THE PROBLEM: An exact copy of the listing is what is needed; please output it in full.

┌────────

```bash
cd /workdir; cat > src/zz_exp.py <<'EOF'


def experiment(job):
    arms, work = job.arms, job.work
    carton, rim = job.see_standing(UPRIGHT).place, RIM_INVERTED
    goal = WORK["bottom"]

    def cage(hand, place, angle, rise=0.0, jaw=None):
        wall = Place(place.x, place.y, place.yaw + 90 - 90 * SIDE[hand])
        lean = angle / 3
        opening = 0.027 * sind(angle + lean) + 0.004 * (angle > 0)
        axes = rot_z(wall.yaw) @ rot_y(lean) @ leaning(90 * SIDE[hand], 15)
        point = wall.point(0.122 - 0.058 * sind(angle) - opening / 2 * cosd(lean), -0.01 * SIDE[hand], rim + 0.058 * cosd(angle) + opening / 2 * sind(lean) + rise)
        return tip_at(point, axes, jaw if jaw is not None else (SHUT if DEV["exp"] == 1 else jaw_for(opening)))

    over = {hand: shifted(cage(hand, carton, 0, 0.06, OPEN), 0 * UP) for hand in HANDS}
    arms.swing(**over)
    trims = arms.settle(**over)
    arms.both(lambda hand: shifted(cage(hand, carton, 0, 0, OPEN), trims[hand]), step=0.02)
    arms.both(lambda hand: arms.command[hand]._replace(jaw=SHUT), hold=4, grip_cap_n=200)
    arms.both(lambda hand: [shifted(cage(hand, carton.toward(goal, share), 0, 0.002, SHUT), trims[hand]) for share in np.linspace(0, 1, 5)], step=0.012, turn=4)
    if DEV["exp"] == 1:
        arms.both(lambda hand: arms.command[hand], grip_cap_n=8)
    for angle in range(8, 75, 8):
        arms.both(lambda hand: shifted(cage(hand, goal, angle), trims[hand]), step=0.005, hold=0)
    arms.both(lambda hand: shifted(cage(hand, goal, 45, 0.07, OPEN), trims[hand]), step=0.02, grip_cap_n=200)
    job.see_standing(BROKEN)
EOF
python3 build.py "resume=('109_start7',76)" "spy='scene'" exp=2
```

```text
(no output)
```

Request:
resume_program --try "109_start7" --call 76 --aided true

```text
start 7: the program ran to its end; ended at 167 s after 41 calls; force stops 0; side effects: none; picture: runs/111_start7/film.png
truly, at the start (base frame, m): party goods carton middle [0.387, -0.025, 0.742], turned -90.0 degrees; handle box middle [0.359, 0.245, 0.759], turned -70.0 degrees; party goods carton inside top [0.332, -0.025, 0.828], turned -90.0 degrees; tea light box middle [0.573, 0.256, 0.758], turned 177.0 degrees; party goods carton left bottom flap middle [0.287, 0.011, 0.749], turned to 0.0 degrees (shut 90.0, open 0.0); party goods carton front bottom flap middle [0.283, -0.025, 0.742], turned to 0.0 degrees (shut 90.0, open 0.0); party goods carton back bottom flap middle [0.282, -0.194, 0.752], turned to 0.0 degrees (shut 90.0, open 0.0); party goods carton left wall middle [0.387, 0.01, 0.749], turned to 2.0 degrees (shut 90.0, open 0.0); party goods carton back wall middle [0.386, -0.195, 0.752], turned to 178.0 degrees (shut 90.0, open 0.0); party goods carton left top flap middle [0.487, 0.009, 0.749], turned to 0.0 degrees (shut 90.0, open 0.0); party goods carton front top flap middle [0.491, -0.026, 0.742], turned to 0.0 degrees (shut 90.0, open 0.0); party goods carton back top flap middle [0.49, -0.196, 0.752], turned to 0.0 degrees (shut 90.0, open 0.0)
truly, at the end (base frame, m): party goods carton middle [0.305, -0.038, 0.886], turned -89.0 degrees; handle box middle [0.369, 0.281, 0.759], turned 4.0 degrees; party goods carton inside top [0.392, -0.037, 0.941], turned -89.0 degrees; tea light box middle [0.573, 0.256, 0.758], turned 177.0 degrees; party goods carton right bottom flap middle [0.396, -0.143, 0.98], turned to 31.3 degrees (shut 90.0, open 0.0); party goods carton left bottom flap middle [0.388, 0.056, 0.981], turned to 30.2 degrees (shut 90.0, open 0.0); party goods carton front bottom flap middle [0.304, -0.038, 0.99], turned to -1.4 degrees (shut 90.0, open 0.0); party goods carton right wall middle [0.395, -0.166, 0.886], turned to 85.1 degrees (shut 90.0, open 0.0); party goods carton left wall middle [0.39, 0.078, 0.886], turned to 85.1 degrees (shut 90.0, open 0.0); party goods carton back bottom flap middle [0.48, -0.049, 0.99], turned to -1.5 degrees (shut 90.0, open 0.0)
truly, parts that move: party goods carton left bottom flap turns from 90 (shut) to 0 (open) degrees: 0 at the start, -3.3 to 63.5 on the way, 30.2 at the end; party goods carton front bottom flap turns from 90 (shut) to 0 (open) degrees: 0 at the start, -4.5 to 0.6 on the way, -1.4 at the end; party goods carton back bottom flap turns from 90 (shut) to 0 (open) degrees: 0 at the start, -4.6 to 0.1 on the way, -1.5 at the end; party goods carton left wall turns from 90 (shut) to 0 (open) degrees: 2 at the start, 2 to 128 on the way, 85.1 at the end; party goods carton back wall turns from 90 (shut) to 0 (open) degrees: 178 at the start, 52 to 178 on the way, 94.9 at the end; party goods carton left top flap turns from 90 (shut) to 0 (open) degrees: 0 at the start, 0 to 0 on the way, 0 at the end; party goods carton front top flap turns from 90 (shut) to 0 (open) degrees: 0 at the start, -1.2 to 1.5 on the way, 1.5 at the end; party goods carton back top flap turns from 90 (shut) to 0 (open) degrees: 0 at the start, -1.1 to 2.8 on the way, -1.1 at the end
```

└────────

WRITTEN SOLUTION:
```bash
cd /workdir; cat > src/zz_exp.py <<'EOF'


def experiment(job):
    arms, work = job.arms, job.work
    carton, rim = job.see_standing(UPRIGHT).place, RIM_INVERTED
    goal = WORK["bottom"]

    def cage(hand, place, angle, rise=0.0, jaw=None):
        wall = Place(place.x, place.y, place.yaw + 90 - 90 * SIDE[hand])
        lean = angle / 3
        opening = 0.027 * sind(angle + lean) + 0.004 * (angle > 0)
        axes = rot_z(wall.yaw) @ rot_y(lean) @ leaning(90 * SIDE[hand], 15)
        point = wall.point(0.122 - 0.058 * sind(angle) - opening / 2 * cosd(lean), -0.01 * SIDE[hand], rim + 0.058 * cosd(angle) + opening / 2 * sind(lean) + rise)
        return tip_at(point, axes, jaw if jaw is not None else (SHUT if DEV["exp"] == 1 else jaw_for(opening)))

    over = {hand: shifted(cage(hand, carton, 0, 0.06, OPEN), 0 * UP) for hand in HANDS}
    arms.swing(**over)
    trims = arms.settle(**over)
    arms.both(lambda hand: shifted(cage(hand, carton, 0, 0, OPEN), trims[hand]), step=0.02)
    arms.both(lambda hand: arms.command[hand]._replace(jaw=SHUT), hold=4, grip_cap_n=200)
    arms.both(lambda hand: [shifted(cage(hand, carton.toward(goal, share), 0, 0.002, SHUT), trims[hand]) for share in np.linspace(0, 1, 5)], step=0.012, turn=4)
    if DEV["exp"] == 1:
        arms.both(lambda hand: arms.command[hand], grip_cap_n=8)
    for angle in range(8, 75, 8):
        arms.both(lambda hand: shifted(cage(hand, goal, angle), trims[hand]), step=0.005, hold=0)
    arms.both(lambda hand: shifted(cage(hand, goal, 45, 0.07, OPEN), trims[hand]), step=0.02, grip_cap_n=200)
    job.see_standing(BROKEN)
EOF
python3 build.py "resume=('109_start7',76)" "spy='scene'" exp=2
```

```text
(no output)
```

Request:
resume_program --try "109_start7" --call 76 --aided true

```text
start 7: the program ran to its end; ended at 167 s after 41 calls; force stops 0; side effects: none; picture: runs/111_start7/film.png
truly, at the start (base frame, m): party goods carton middle [0.387, -0.025, 0.742], turned -90.0 degrees; handle box middle [0.359, 0.245, 0.759], turned -70.0 degrees; party goods carton inside top [0.332, -0.025, 0.828], turned -90.0 degrees; tea light box middle [0.573, 0.256, 0.758], turned 177.0 degrees; party goods carton left bottom flap middle [0.287, 0.011, 0.749], turned to 0.0 degrees (shut 90.0, open 0.0); party goods carton front bottom flap middle [0.283, -0.025, 0.742], turned to 0.0 degrees (shut 90.0, open 0.0); party goods carton back bottom flap middle [0.282, -0.194, 0.752], turned to 0.0 degrees (shut 90.0, open 0.0); party goods carton left wall middle [0.387, 0.01, 0.749], turned to 2.0 degrees (shut 90.0, open 0.0); party goods carton back wall middle [0.386, -0.195, 0.752], turned to 178.0 degrees (shut 90.0, open 0.0); party goods carton left top flap middle [0.487, 0.009, 0.749], turned to 0.0 degrees (shut 90.0, open 0.0); party goods carton front top flap middle [0.491, -0.026, 0.742], turned to 0.0 degrees (shut 90.0, open 0.0); party goods carton back top flap middle [0.49, -0.196, 0.752], turned to 0.0 degrees (shut 90.0, open 0.0)
truly, at the end (base frame, m): party goods carton middle [0.305, -0.038, 0.886], turned -89.0 degrees; handle box middle [0.369, 0.281, 0.759], turned 4.0 degrees; party goods carton inside top [0.392, -0.037, 0.941], turned -89.0 degrees; tea light box middle [0.573, 0.256, 0.758], turned 177.0 degrees; party goods carton right bottom flap middle [0.396, -0.143, 0.98], turned to 31.3 degrees (shut 90.0, open 0.0); party goods carton left bottom flap middle [0.388, 0.056, 0.981], turned to 30.2 degrees (shut 90.0, open 0.0); party goods carton front bottom flap middle [0.304, -0.038, 0.99], turned to -1.4 degrees (shut 90.0, open 0.0); party goods carton right wall middle [0.395, -0.166, 0.886], turned to 85.1 degrees (shut 90.0, open 0.0); party goods carton left wall middle [0.39, 0.078, 0.886], turned to 85.1 degrees (shut 90.0, open 0.0); party goods carton back bottom flap middle [0.48, -0.049, 0.99], turned to -1.5 degrees (shut 90.0, open 0.0)
truly, parts that move: party goods carton left bottom flap turns from 90 (shut) to 0 (open) degrees: 0 at the start, -3.3 to 63.5 on the way, 30.2 at the end; party goods carton front bottom flap turns from 90 (shut) to 0 (open) degrees: 0 at the start, -4.5 to 0.6 on the way, -1.4 at the end; party goods carton back bottom flap turns from 90 (shut) to 0 (open) degrees: 0 at the start, -4.6 to 0.1 on the way, -1.5 at the end; party goods carton left wall turns from 90 (shut) to 0 (open) degrees: 2 at the start, 2 to 128 on the way, 85.1 at the end; party goods carton back wall turns from 90 (shut) to 0 (open) degrees: 178 at the start, 52 to 178 on the way, 94.9 at the end; party goods carton left top flap turns from 90 (shut) to 0 (open) degrees: 0 at the start, 0 to 0 on the way, 0 at the end; party goods carton front top flap turns from 90 (shut) to 0 (open) degrees: 0 at the start, -1.2 to 1.5 on the way, 1.5 at the end; party goods carton back top flap turns from 90 (shut) to 0 (open) degrees: 0 at the start, -1.1 to 2.8 on the way, -1.1 at the end
```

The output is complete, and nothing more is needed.